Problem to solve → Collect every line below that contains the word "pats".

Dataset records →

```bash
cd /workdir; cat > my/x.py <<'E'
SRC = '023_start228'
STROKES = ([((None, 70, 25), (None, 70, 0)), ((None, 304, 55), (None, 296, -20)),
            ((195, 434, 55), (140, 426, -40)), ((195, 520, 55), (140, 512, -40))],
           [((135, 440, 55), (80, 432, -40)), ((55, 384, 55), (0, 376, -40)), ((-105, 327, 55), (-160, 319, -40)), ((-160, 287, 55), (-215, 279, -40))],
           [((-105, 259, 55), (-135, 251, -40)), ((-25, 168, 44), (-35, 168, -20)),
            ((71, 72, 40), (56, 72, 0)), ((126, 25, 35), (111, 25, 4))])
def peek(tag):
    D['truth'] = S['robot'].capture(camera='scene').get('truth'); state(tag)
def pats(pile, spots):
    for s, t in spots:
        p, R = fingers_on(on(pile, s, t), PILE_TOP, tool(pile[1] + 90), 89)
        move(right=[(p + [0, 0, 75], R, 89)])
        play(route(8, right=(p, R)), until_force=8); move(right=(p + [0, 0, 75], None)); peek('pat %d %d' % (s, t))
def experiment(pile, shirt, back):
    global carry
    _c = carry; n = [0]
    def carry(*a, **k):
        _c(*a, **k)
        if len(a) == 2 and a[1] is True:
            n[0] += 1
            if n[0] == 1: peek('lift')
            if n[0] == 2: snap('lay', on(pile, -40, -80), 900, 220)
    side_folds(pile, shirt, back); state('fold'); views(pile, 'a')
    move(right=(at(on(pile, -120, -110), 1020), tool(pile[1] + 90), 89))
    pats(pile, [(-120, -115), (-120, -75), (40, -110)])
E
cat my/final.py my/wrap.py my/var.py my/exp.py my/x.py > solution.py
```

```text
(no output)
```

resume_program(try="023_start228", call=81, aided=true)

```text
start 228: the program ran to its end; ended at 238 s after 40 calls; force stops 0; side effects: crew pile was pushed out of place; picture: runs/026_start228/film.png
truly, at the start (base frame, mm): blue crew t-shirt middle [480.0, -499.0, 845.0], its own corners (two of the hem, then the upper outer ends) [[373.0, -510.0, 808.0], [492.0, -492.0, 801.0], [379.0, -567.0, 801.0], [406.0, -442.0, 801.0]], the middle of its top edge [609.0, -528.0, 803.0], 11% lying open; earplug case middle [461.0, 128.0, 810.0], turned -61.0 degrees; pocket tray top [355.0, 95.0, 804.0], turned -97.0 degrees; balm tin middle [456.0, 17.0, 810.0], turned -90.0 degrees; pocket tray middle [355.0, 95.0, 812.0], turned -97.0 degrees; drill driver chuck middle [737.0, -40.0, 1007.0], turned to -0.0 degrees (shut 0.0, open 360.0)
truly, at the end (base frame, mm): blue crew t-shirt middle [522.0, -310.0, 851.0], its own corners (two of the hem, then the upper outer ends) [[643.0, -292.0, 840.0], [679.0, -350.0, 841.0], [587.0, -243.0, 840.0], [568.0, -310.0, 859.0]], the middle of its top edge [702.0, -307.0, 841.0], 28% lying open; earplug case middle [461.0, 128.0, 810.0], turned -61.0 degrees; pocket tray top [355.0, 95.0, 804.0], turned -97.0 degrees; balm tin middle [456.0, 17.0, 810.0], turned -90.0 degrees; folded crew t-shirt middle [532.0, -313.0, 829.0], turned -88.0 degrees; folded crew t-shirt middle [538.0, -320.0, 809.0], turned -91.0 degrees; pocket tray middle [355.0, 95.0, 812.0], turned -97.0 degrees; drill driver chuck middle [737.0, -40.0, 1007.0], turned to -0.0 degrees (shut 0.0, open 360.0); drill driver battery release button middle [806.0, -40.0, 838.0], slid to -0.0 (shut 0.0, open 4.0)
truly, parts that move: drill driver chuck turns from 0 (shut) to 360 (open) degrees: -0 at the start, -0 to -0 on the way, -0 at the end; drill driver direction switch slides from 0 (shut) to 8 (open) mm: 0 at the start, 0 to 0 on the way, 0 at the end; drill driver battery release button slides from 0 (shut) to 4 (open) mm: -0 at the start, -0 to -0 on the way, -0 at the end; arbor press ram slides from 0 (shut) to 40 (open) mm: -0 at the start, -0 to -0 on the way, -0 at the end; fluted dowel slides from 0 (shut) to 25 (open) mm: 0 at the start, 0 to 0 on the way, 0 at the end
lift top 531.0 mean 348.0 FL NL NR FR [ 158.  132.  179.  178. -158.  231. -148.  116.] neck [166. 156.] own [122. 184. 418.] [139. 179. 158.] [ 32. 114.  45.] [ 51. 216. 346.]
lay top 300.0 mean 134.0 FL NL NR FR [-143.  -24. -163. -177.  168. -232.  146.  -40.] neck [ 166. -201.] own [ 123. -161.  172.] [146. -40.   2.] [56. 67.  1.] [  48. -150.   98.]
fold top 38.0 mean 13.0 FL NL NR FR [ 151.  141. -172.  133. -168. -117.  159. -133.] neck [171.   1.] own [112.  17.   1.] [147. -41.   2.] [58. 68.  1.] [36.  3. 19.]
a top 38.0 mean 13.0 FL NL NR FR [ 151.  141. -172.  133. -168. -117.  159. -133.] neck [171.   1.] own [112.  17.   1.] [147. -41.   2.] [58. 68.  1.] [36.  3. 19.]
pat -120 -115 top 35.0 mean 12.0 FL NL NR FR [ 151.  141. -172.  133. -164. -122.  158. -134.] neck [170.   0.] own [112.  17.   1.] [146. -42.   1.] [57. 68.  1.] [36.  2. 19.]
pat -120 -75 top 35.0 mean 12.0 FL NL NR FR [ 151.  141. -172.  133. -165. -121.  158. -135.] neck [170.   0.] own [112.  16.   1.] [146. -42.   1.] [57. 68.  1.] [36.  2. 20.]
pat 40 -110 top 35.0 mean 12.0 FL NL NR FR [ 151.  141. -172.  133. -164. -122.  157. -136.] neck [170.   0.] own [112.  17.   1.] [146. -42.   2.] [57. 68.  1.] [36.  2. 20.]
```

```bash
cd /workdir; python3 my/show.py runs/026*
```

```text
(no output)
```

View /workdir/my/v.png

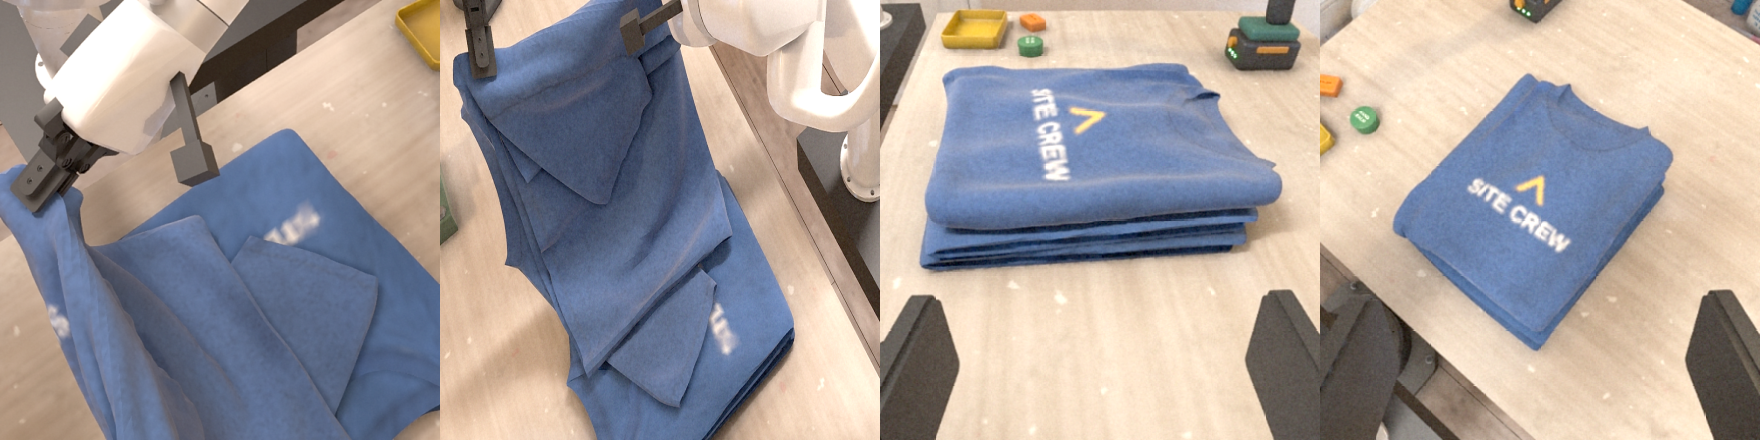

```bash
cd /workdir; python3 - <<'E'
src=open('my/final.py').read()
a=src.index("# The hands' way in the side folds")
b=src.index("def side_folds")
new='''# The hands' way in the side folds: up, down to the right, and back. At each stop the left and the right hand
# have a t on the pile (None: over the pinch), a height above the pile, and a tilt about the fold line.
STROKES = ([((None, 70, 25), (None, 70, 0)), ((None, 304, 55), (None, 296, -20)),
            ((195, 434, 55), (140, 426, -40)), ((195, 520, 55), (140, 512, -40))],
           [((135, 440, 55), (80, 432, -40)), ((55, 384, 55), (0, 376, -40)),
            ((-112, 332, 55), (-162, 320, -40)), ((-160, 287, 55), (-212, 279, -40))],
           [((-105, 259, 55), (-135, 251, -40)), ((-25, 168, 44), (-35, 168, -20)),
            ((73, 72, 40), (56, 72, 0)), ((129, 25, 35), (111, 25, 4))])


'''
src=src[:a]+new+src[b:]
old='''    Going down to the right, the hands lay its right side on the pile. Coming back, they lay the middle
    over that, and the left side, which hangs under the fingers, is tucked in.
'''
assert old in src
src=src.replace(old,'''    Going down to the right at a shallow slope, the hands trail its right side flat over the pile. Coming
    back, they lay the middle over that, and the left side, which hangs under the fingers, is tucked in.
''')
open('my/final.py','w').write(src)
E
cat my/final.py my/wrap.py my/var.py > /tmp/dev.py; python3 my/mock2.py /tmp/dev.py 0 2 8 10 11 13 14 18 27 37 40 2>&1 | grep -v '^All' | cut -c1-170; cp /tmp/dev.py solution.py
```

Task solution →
def pats(pile, spots):
    pats(pile, [(-120, -115), (-120, -75), (40, -110)])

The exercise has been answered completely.